The ascent of Mansfield at the company appears to be another instance of Steve Jobs spotting talent within his ranks and promoting it. After getting a BSEE at the University of Texas in 1982, Mansfield wound up in a leadership position at a company called Raycer Graphics, which got acquired by Apple in 1999. From there, the sky was the limit. Mansfield rose the ranks, eventually overseeing the team that developed the MacBook Air and iMac line, among other products. Back in 2008, CNNMoney called him “part of the troika that took over Mac engineering after the messy dismissal of Tim Bucher in 2004.”

“Bob has been an instrumental part of our executive team, leading the hardware engineering organization and overseeing the team that has delivered dozens of breakthrough products over the years,” Apple CEO Tim Cook said in a statement. “We are very sad to have him leave and hope he enjoys every day of his retirement. Dan has been one of Bob’s key lieutenants for a very long time and is very well respected within Apple and by the industry. Our hardware engineering team is the best engineering team on earth and will not miss a beat during the transition.”
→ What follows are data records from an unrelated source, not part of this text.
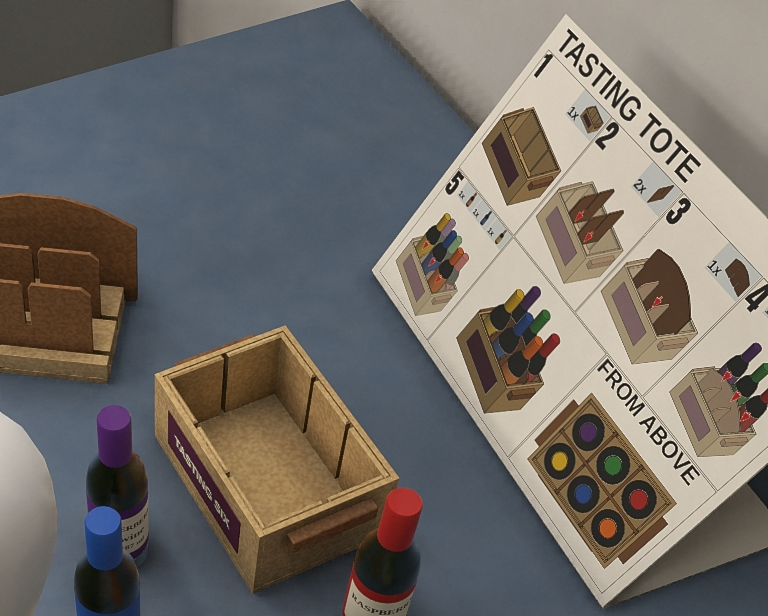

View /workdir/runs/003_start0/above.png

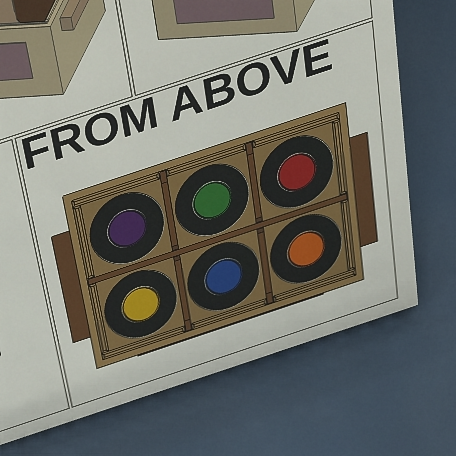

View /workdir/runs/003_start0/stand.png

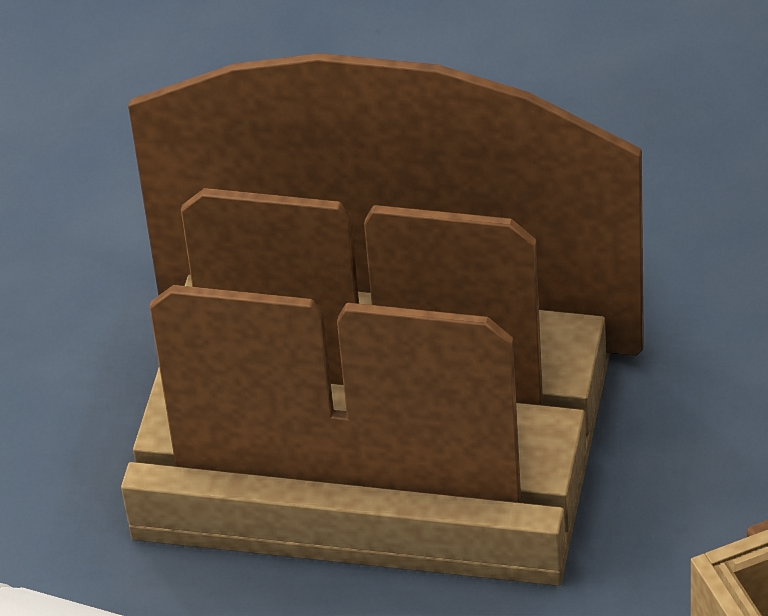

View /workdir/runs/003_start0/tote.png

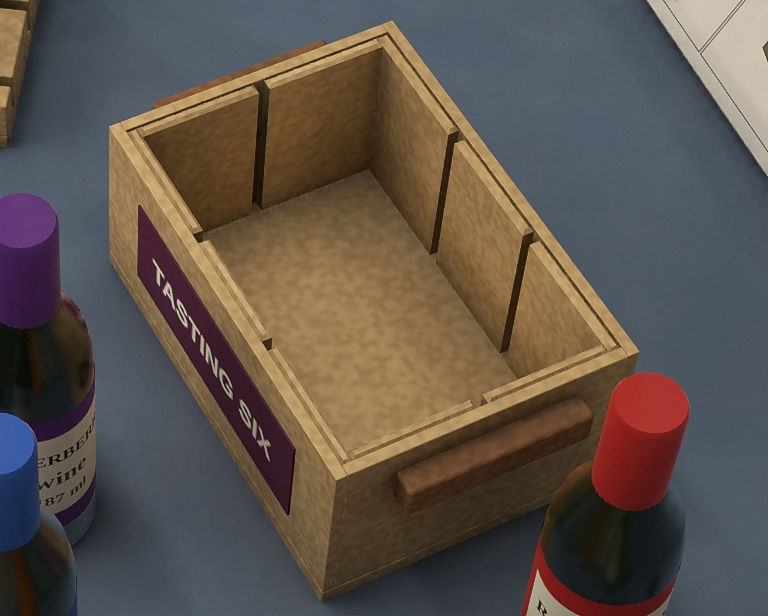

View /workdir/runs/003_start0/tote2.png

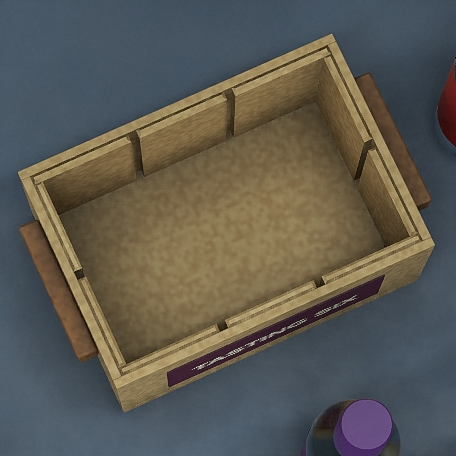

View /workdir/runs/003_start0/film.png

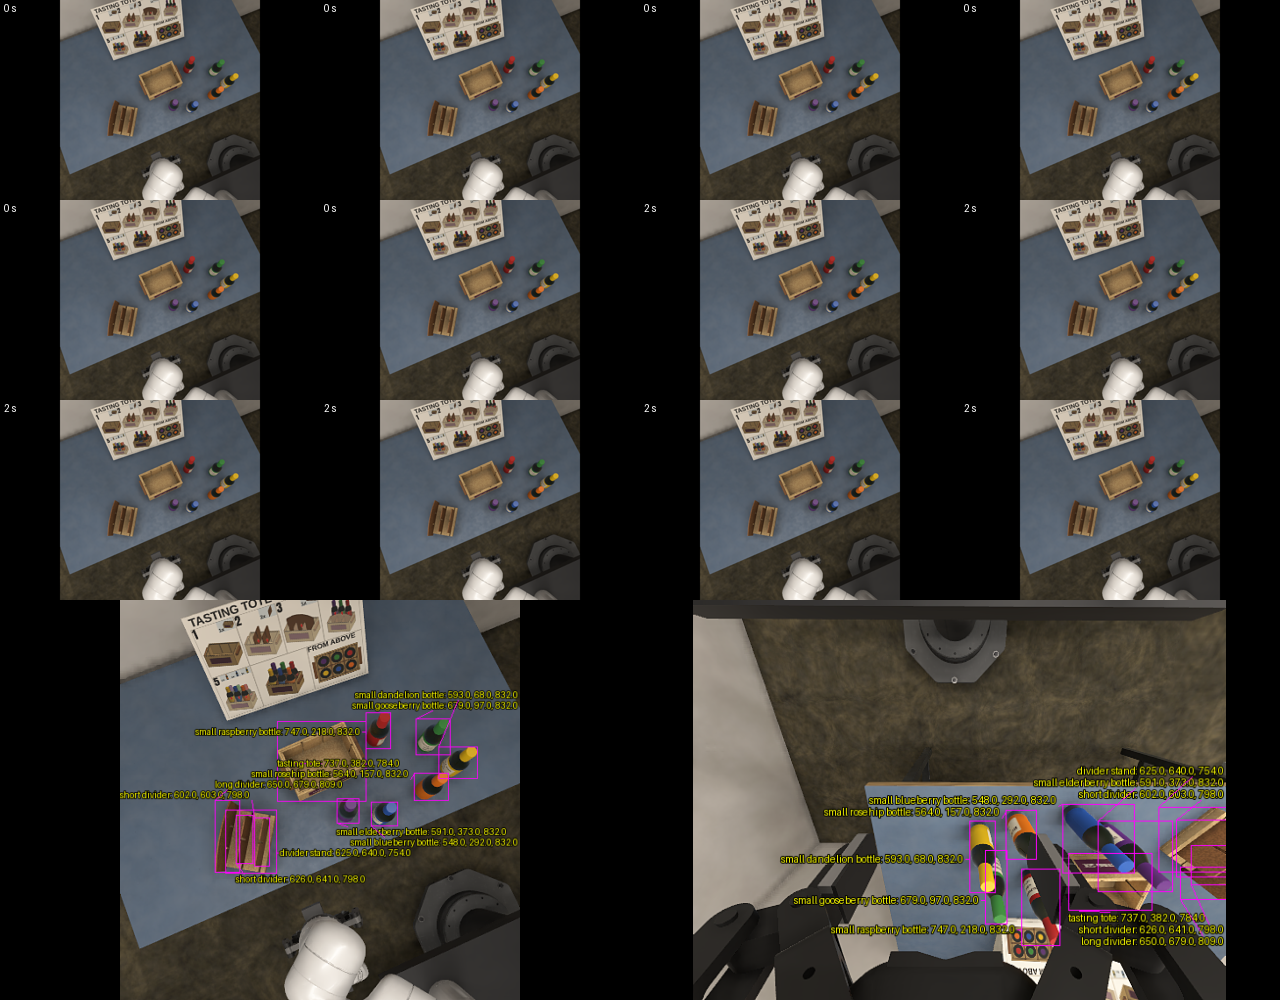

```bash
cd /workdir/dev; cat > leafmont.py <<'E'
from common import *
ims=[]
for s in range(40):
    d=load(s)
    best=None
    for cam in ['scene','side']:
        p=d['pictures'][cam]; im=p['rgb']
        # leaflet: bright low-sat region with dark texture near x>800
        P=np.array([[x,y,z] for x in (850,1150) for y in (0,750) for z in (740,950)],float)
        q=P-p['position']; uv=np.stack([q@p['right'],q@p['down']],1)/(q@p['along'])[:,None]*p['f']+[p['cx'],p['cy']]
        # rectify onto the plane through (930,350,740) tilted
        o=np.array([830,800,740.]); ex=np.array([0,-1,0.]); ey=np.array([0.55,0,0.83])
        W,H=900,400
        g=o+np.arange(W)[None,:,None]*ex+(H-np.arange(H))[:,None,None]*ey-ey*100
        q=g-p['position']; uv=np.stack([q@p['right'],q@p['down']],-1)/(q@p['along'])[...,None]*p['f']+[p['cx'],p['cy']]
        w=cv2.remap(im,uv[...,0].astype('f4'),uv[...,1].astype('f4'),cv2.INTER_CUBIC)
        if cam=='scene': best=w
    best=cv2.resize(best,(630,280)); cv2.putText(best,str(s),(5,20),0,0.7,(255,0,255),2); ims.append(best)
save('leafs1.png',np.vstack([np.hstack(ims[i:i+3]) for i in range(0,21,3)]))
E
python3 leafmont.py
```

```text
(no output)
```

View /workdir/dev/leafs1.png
Mansfield has mostly shied away from the limelight; his YouTube presence is minimal, though both he and Riccio make appearances in this video announcing an update in the MacBook line. (It’s mostly dominated by the ultra-suave Sir Jonathan Ive, though).

It may be tempting for some to read more into Mansfield’s departure than a well-earned desire to kick back. Is all well in Tim Cook’s court? Is the post-Jobsian succession plan going smoothly? Are there hidden tensions? One outlet goes so far as to say the departure “raised some eyebrows” and called into question “the structure of Apple’s top-tier design team.”

But it seems unlikely that Mansfield is retiring for anything other than the usual reasons one retires (he did sell almost all his stock a year ago, after all), and that his departure is anything but amicable. For one thing, as CNNMoney pointed years back, Mansfield already reported directly to Cook even while Jobs was alive, hence the shift to the Cook administration should have been particularly easy for him.